En este escenario de gobierno mínimo, la seguridad se tiende a privatizar, y las empresas de seguridad privada asumen funciones que antes eran públicas. La justicia también se privatiza con la proliferación de tribunales arbitrales, donde la justicia se vuelve inaccesible para quienes no tienen los recursos económicos o políticos adecuados.
La ausencia de una autoridad fuerte para regular el comportamiento social puede dar lugar rápidamente a la anarquía y al desorden social. Las calles se vuelven espacios inseguros, los conflictos entre particulares aumentan, y la violencia puede desbordarse sin un sistema judicial eficaz para resolverlos.

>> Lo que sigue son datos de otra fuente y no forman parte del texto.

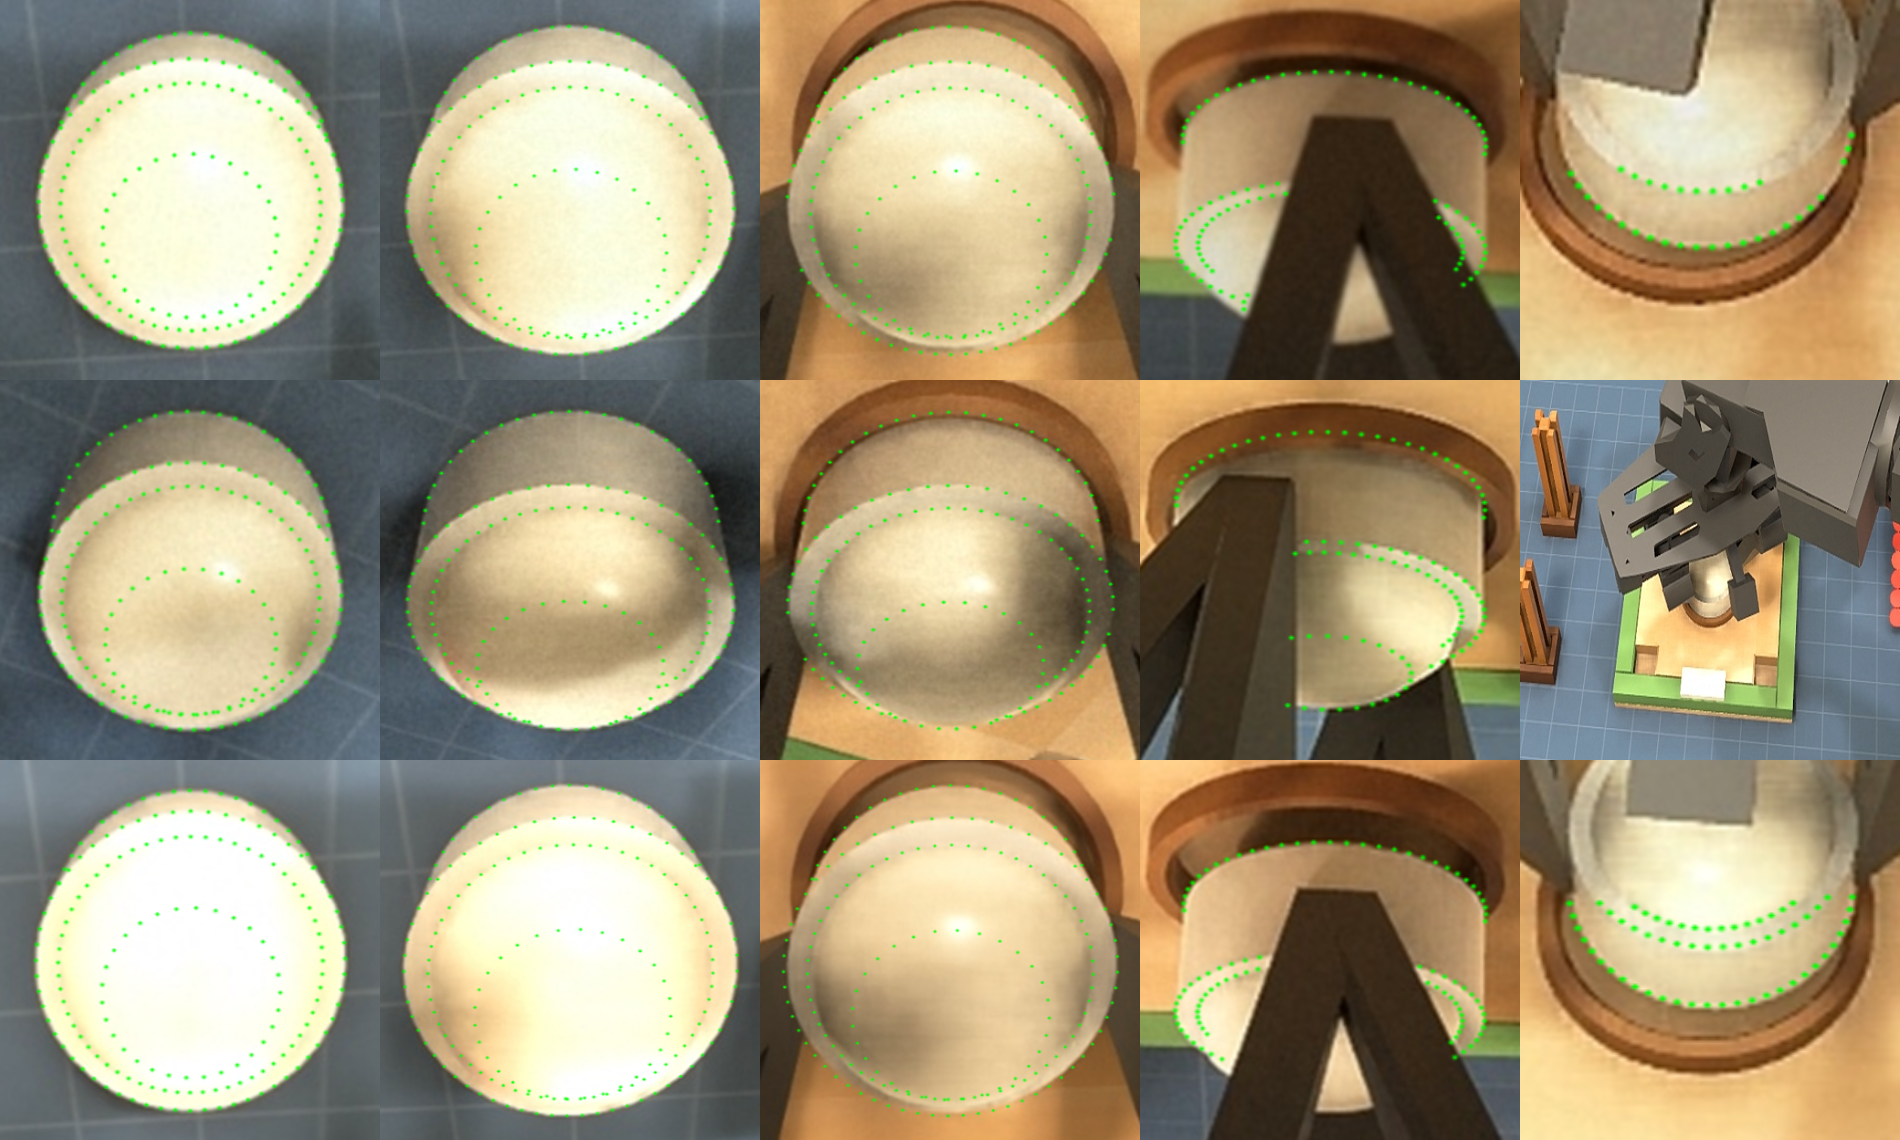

En una sociedad con un Estado demasiado débil, la libertad individual se convierte en privilegio del más fuerte. La ausencia de regulación permite que los poderosos, grandes empresas, grupos armados o mafias delincuenciales, impongan su voluntad sobre los más débiles. La libertad se convierte en privilegio de quienes tienen los recursos suficientes para adquirir la protección física o legal requerida, mientras que el resto de la población queda indefensa.
Thomas Hobbes, quien vivió la guerra civil inglesa en el siglo XVII, sostenía que, sin un Estado fuerte, la vida en sociedad se convertiría en una lucha de «todos contra todos». La violencia y la inseguridad proliferarían, y la libertad real se perdería en medio del caos. Ejemplos de esta situación se encuentran en países con instituciones frágiles y altos niveles de corrupción, donde las mafias y el crimen organizado llenan el vacío de poder.
Los dos escenarios extremos descritos muestran los peligros de un gobierno desbordado y de una sociedad sin el indispensable control estatal. La clave está en encontrar un equilibrio entre la autoridad del Estado y la autonomía de la sociedad civil. El Estado debe proteger la libertad sin asfixiarla, mientras que la sociedad debe fiscalizar al Estado sin debilitarlo.
Las democracias liberales buscan este equilibrio. Un gobierno con controles internos mediante la separación de poderes y externos con una sociedad civil bien educada, activa y participativa que pueda garantizar la libertad individual sin sacrificar la seguridad y la justicia. La experiencia histórica enseña que la tiranía surge tanto del exceso de poder como de su ausencia. Encontrar ese justo medio es el gran desafío de las democracias contemporáneas.